I was very proud last year to be part of a First Nations women's meeting in Perth. We produced this document, which has been presented to Tanya Plibersek, the member for Sydney in the other place, as something for Labor to take and acknowledge. More than 100 of these women came together in Perth from all over Western Australia. They put forward not only issues but solutions for children, youth and learning; for health and ageing; for human rights, treaty and constitutional recognition; and for social and emotional wellbeing. They talked about effective programs and policies. As Aboriginal women, they carry a great burden in Aboriginal communities, but they had all of those solutions. Today the contribution that I want to make is along the lines of the contributions that we have heard from Senator Wong and our leader, Bill Shorten. We just haven't done enough.

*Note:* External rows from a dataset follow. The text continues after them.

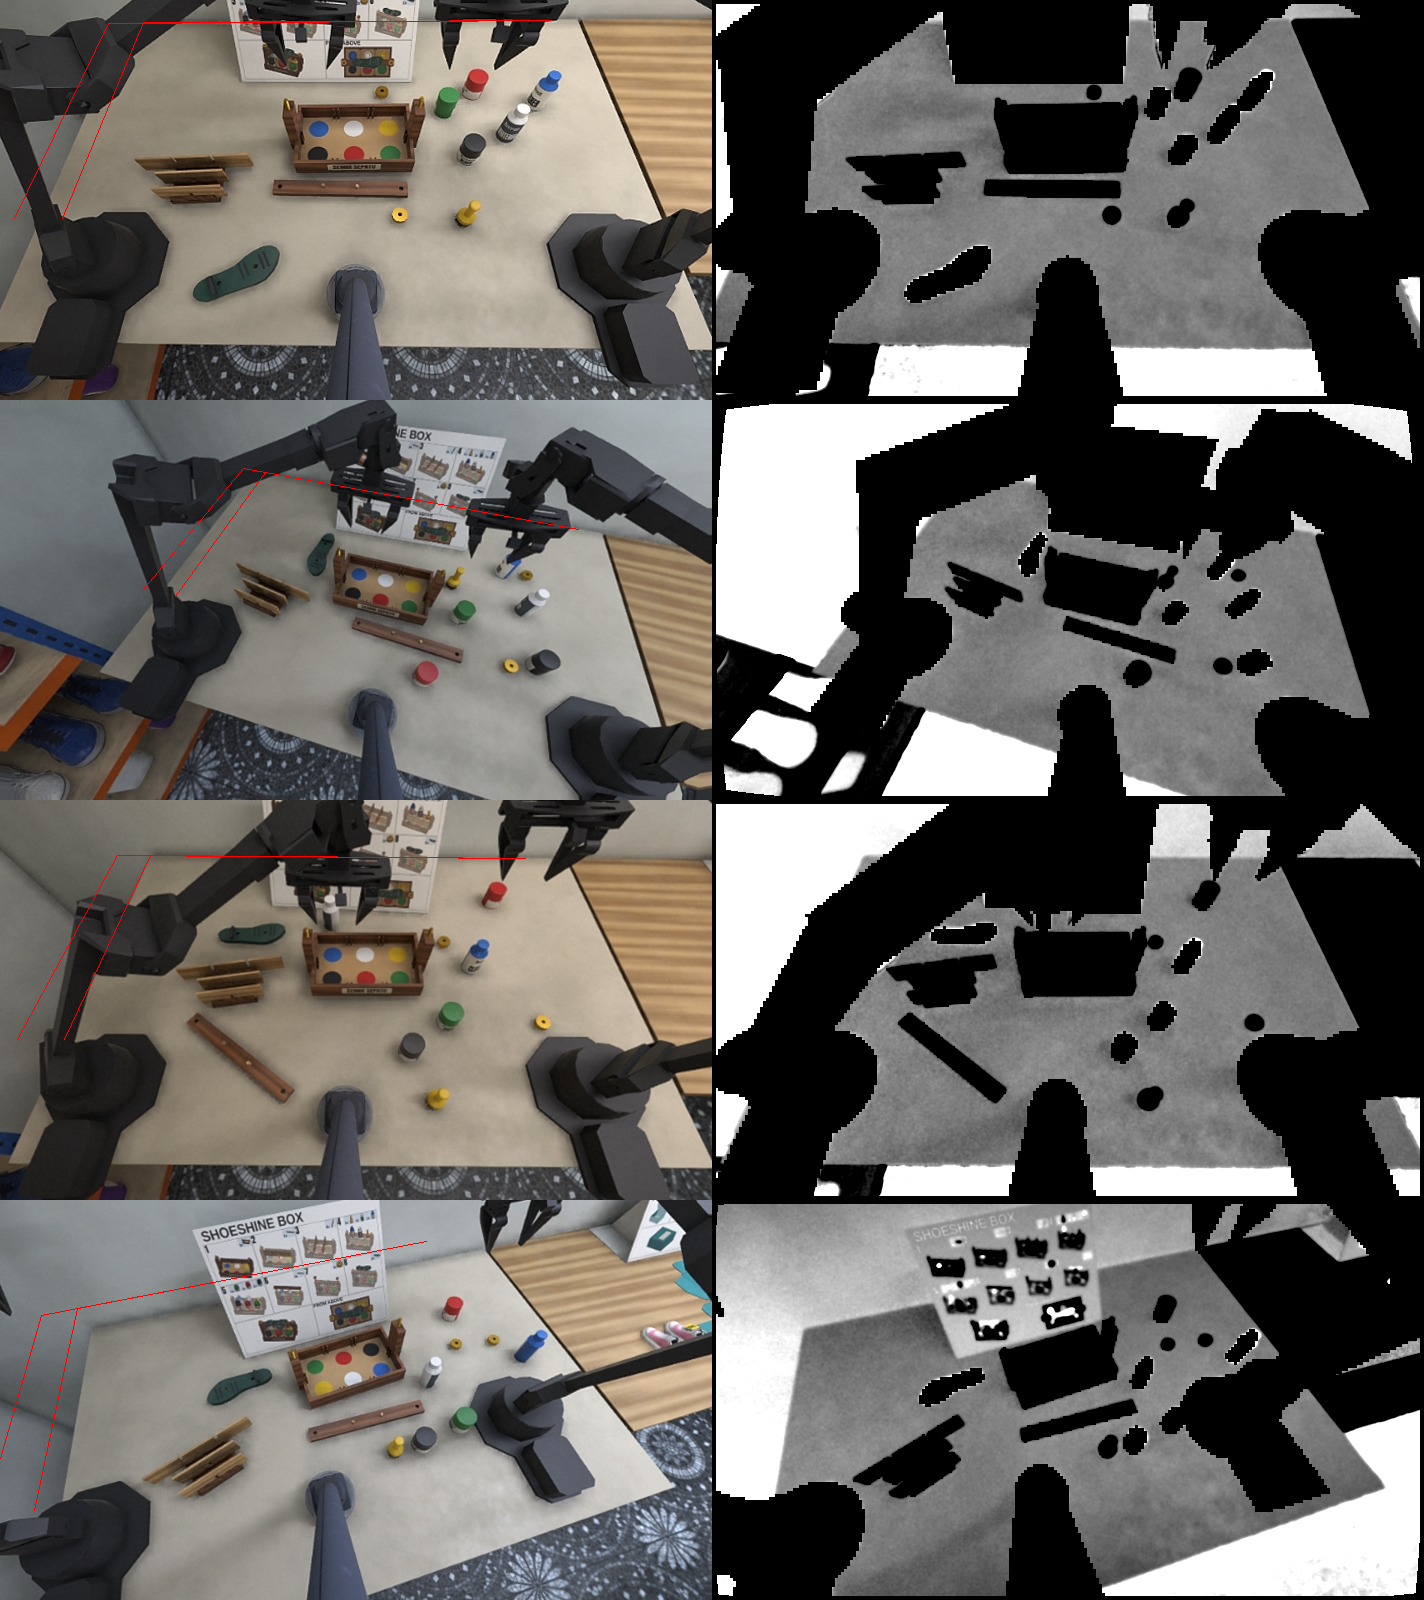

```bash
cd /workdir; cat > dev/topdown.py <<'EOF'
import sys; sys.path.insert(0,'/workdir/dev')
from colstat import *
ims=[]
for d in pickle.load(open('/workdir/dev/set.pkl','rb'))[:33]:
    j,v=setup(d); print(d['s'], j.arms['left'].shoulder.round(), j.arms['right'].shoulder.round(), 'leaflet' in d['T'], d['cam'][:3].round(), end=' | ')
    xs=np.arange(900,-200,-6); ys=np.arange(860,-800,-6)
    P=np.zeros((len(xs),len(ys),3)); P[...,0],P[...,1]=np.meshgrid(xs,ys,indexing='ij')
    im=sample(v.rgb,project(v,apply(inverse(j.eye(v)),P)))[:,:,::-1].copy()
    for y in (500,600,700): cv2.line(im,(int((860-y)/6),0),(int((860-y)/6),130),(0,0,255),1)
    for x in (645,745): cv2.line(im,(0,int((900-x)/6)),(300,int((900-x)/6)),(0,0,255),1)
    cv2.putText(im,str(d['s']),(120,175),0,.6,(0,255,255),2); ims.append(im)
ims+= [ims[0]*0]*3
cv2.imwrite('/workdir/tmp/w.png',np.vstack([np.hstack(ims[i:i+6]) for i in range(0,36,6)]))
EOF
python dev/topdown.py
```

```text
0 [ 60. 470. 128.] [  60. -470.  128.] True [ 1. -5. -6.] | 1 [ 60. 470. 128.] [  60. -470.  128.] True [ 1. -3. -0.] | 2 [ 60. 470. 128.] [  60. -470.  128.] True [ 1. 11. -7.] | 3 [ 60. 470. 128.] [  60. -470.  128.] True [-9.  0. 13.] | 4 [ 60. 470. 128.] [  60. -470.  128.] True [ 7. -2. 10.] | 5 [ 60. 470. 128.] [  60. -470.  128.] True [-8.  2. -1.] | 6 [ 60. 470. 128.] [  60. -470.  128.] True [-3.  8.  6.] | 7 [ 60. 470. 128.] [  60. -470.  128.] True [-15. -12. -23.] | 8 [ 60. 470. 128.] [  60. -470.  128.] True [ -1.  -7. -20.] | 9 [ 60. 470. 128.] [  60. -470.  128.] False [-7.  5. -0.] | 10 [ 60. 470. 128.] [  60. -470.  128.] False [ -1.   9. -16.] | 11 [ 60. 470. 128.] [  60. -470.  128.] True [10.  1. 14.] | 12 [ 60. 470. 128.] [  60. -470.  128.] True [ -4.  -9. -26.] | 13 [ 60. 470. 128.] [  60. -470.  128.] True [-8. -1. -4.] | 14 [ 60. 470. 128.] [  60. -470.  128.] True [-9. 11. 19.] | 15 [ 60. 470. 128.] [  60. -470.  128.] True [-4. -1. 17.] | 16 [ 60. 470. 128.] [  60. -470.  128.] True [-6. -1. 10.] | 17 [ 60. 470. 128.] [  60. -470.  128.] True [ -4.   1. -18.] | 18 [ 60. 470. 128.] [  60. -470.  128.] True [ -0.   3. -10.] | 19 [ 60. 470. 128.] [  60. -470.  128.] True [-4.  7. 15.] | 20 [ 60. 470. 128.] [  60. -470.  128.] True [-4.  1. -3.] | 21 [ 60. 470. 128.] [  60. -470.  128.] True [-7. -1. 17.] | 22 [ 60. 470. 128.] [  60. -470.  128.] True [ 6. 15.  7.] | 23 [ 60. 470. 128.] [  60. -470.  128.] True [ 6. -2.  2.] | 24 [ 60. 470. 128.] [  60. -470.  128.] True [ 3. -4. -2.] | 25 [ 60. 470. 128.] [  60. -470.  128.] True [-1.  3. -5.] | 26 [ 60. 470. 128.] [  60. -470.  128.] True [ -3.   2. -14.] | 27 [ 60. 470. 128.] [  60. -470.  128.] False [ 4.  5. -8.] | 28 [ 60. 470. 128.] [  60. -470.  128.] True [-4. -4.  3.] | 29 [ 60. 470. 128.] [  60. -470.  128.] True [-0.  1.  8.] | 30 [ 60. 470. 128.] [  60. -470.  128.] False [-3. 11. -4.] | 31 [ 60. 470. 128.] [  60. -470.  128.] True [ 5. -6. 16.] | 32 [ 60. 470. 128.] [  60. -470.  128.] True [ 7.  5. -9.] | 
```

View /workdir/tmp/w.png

Indeed, a couple of weeks ago I participated in a silent vigil outside the District Court of Western Australia, as a Catholic priest who raped young women in his care at the Wandering Mission pleaded guilty to historical charges of sexual abuse. That young woman was damaged for life. She was told through confession that it was her fault. As the judge says, one can only imagine the intense turmoil that that young woman suffered. But guess what? The court was stacked against her because, in the end, the judge accepted that the 80-year-old priest, who has been charged with more than one case of sexual assault, at some point had paid her a measly $4,000 and had shown remorse. Never mind that this historical case of sexual abuse against this young woman at Wandering Mission has defined her life. This bloke got a suspended sentence and he's now back in Victoria. Three people have been charged out of Wandering Mission. Many girls and many First Nations girls were sexually assaulted from the age of five up to about 15 or 16, when they left that mission, yet we don't have one person incarcerated. We get a judge who acknowledges the absolute trauma that this young woman experienced—a young girl, as she was at the time—and yet he gets off scot-free.

So yes, racism is alive and well in this country. First Nations people do not get the justice that those of us with white skin get. We have a lot of work to do. I am keen to be part of a Shorten Labor government in the future that will, in consultation with First Nations people, start to address the wrongs that have carried on for far too long.